Details on the ETH Zurich open source ASICs can be found here:
https://github.com/open-source-eda-birds-of-a-feather/open-s...
Presented at DAC 2025
Is it even possible to design serious ASICs without expensive tooling?
For some definitions of serious, sure. The main critical piece that’s missing is all the testing infrastructure. Buying 100 or so ASICs for university use is one thing. Buying 100K, or more, is another.
Not the gdb support via jtag that software engineers need, they have that. But the various manufacturing test suites, which do modify gate netlists, and automated circuit characterization techniques that electrical engineers and the manufacturing engineers use.
From the slides, they are reducing the gap, it's not there yet.
But I was actually pleasantly surprised by how close they are.

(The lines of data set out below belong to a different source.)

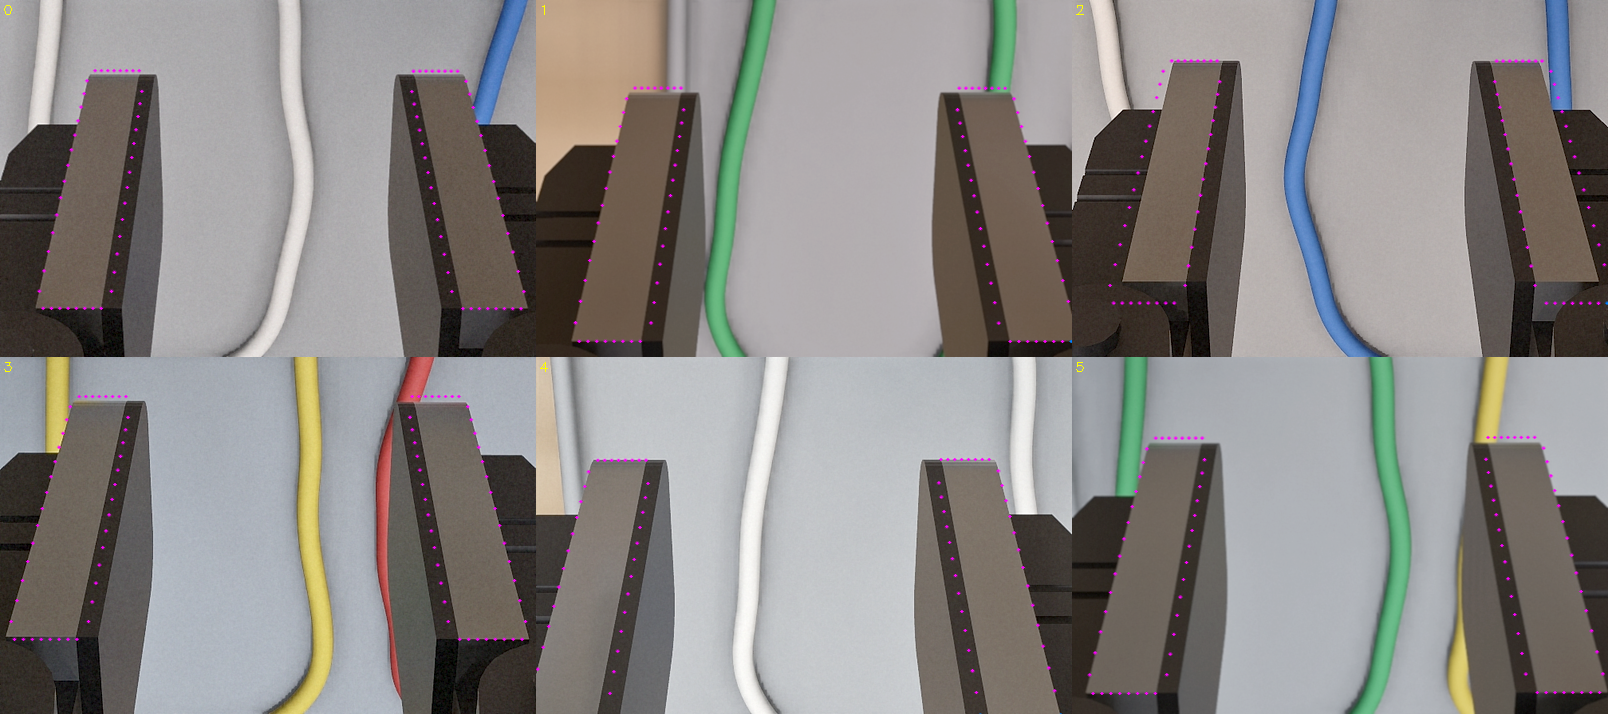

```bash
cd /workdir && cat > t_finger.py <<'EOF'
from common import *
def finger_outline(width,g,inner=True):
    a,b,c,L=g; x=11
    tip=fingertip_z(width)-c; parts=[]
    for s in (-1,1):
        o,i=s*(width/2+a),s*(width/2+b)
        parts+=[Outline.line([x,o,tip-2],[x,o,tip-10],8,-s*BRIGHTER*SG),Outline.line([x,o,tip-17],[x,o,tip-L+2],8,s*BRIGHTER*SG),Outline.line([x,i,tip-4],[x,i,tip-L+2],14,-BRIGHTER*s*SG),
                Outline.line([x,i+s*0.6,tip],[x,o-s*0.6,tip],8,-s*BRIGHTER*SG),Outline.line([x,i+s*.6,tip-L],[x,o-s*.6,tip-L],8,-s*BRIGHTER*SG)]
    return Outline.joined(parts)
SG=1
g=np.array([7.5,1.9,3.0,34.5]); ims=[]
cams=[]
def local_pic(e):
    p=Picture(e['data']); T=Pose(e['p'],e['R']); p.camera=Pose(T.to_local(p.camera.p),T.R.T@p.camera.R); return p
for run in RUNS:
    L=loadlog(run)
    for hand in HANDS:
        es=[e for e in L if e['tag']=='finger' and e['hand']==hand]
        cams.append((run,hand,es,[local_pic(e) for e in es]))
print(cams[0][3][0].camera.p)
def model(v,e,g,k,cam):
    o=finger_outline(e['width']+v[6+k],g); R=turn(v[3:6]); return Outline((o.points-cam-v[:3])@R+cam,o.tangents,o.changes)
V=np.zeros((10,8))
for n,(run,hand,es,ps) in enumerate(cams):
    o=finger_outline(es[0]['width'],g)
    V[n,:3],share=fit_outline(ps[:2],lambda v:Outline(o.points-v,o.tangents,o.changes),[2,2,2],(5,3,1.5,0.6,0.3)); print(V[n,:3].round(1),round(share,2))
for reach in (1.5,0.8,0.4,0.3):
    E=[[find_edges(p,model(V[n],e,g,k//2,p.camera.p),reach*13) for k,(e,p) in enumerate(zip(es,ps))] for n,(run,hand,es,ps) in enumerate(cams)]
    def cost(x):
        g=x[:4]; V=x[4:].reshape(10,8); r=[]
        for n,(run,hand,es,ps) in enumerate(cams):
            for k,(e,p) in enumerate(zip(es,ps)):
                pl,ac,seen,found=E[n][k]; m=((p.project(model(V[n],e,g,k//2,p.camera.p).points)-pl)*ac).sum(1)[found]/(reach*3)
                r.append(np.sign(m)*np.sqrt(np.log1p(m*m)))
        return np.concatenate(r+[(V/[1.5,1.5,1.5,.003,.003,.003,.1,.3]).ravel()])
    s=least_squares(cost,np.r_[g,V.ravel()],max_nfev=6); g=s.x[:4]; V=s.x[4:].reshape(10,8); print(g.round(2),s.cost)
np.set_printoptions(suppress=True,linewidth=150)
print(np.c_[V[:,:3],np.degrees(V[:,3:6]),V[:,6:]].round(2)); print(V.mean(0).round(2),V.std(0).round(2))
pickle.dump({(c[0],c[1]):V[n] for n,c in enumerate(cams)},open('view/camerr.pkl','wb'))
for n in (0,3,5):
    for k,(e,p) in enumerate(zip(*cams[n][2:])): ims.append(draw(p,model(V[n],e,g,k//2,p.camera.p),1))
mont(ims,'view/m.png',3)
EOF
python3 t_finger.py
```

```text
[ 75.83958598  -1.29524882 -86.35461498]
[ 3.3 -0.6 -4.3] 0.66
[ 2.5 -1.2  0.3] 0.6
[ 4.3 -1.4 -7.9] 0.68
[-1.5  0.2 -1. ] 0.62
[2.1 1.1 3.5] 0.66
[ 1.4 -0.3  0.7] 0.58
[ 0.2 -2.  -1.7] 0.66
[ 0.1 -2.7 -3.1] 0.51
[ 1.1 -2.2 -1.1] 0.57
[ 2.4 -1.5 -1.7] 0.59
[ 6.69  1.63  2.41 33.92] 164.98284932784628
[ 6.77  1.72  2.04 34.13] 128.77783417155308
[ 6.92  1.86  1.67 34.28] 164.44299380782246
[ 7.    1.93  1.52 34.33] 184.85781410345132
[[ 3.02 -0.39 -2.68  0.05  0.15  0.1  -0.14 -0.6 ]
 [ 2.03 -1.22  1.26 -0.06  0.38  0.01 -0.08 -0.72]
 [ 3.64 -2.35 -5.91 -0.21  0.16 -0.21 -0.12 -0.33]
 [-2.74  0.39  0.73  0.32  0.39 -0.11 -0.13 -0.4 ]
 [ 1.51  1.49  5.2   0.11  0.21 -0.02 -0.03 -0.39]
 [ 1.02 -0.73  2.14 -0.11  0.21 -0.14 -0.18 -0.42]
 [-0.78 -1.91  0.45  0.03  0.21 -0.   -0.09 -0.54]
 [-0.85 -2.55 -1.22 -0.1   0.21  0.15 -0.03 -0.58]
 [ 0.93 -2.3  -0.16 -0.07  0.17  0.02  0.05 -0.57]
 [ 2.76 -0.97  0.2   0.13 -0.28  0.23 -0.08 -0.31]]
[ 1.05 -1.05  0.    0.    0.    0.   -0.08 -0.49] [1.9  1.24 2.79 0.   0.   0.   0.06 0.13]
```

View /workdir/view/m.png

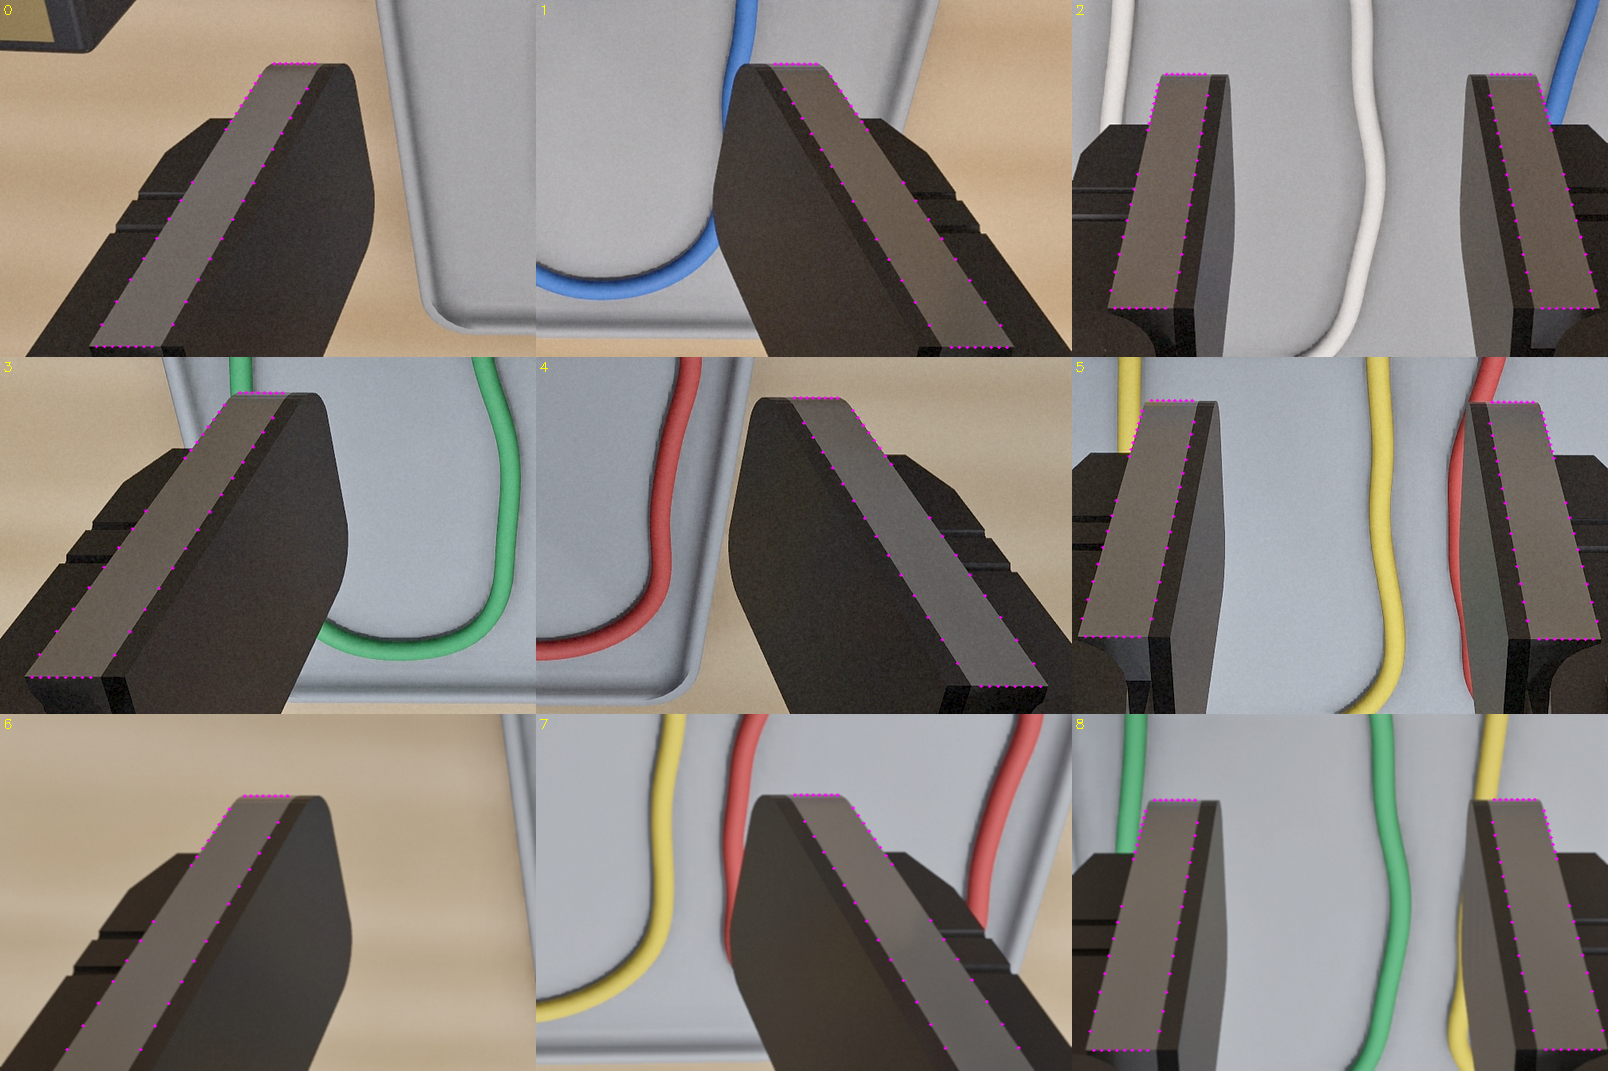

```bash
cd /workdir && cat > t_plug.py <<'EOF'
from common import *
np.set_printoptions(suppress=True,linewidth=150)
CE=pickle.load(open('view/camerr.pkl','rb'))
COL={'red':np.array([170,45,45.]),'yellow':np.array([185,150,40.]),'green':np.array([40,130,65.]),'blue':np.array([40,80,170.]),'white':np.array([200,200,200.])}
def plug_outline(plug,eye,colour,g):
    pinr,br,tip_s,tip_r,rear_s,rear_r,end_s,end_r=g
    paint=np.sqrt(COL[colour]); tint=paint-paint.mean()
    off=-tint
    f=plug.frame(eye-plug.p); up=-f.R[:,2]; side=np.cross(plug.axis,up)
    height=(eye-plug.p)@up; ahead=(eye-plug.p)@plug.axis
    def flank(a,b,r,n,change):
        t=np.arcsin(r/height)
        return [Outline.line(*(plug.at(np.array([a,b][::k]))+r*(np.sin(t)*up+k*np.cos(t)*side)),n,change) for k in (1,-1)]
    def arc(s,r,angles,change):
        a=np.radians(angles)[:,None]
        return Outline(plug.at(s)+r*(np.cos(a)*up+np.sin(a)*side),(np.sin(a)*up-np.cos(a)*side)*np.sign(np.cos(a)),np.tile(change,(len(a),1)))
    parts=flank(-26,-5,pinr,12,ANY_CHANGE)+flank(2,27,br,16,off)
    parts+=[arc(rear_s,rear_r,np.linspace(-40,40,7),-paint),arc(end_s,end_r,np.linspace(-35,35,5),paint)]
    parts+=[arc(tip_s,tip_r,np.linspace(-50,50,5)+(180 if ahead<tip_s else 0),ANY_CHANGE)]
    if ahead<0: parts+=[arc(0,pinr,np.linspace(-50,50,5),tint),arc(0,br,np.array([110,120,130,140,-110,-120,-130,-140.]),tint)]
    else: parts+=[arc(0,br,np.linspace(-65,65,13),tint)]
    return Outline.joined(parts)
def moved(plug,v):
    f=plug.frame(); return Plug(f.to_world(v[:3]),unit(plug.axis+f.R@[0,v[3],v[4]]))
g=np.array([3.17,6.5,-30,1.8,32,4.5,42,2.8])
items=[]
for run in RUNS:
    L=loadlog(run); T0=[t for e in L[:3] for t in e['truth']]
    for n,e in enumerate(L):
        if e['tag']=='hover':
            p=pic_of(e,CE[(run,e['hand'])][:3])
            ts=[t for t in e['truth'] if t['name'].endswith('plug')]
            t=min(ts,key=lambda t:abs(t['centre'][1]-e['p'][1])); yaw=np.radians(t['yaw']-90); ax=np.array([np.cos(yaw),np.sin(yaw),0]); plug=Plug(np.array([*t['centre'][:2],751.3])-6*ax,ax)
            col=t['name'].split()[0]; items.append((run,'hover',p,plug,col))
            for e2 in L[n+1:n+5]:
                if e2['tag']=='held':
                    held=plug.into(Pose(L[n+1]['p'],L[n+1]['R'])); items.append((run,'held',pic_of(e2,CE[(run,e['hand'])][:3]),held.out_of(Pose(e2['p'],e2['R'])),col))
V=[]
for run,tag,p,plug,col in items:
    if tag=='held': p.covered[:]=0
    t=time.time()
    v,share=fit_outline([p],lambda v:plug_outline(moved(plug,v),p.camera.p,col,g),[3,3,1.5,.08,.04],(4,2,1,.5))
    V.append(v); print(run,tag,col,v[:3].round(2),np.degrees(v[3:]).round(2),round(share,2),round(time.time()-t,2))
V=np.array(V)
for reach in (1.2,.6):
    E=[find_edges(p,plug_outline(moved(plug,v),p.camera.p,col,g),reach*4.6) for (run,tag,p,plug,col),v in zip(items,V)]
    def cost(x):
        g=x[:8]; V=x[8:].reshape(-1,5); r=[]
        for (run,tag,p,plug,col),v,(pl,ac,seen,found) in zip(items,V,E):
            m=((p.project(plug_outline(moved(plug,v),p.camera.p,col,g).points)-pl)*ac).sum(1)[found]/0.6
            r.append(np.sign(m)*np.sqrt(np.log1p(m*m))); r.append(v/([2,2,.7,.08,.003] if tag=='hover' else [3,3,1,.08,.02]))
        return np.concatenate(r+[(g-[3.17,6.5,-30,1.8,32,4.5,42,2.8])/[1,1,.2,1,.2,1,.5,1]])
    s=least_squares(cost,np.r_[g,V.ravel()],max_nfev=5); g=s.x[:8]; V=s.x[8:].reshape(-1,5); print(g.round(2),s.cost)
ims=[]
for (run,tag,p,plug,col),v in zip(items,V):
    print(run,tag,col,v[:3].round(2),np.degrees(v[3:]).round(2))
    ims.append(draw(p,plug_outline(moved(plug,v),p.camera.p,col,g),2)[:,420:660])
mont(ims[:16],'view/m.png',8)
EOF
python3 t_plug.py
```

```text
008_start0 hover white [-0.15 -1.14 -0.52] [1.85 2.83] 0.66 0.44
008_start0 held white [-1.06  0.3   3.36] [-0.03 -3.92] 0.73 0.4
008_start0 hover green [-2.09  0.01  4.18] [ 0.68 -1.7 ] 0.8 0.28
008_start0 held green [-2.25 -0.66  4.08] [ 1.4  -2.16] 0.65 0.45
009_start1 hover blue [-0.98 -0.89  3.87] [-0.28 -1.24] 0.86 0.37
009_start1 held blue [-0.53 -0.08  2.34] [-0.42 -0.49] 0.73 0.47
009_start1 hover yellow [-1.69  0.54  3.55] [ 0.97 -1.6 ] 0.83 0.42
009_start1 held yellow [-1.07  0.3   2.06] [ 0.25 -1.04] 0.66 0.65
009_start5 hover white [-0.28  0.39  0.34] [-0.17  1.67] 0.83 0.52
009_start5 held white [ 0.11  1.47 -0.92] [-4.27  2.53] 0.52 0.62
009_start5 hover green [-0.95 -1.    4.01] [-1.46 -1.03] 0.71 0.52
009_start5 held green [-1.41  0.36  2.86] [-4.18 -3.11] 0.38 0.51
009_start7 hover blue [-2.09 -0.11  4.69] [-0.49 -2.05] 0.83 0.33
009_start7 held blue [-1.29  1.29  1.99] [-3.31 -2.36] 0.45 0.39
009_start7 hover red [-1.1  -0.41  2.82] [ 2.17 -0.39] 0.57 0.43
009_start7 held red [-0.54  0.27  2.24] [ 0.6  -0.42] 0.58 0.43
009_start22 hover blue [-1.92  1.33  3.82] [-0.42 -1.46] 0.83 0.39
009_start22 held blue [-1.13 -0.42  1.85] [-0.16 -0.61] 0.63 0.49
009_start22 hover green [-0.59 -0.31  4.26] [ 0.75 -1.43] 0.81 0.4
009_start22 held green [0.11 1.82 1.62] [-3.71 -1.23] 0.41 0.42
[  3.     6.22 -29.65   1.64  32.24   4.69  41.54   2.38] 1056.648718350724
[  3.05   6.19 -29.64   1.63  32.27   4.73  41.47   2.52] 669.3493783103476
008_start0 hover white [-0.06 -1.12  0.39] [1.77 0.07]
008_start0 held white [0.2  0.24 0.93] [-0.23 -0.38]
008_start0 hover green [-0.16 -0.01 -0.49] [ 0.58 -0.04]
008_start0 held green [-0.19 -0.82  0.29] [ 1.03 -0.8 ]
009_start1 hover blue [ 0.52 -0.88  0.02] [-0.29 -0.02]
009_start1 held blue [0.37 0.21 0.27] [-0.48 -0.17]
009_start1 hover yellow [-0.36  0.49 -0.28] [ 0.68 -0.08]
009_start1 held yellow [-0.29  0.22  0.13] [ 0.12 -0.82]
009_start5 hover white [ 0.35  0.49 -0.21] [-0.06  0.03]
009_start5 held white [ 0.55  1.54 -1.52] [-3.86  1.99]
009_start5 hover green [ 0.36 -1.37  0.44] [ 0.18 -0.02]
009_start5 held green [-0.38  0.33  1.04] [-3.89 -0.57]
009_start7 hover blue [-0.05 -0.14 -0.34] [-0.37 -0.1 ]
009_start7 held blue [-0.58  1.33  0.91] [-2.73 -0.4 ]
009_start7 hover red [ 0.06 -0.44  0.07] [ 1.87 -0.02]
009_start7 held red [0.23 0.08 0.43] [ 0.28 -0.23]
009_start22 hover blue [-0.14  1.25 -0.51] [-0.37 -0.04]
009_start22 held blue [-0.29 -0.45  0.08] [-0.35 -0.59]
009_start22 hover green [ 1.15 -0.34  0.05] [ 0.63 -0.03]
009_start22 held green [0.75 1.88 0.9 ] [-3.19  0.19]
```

Sure, as long as you stick to digital and purchased IP.
If you can get a "library" from somewhere (like the one Google released from Skywater), then you can use static timing analysis on the interconnect between the library blocks. Performance metrics will all be mediocre, but it will be relatively quick to design and cheap to produce if you have sufficient volumes. This is why so many of the RISC-V processor implementations suck.
If you want to design analog, RF, or high-speed, then the expensive tooling is required. You need especially need DRC and extraction (parasitics from passives, transistor numbers, etc.) for proper analysis and design.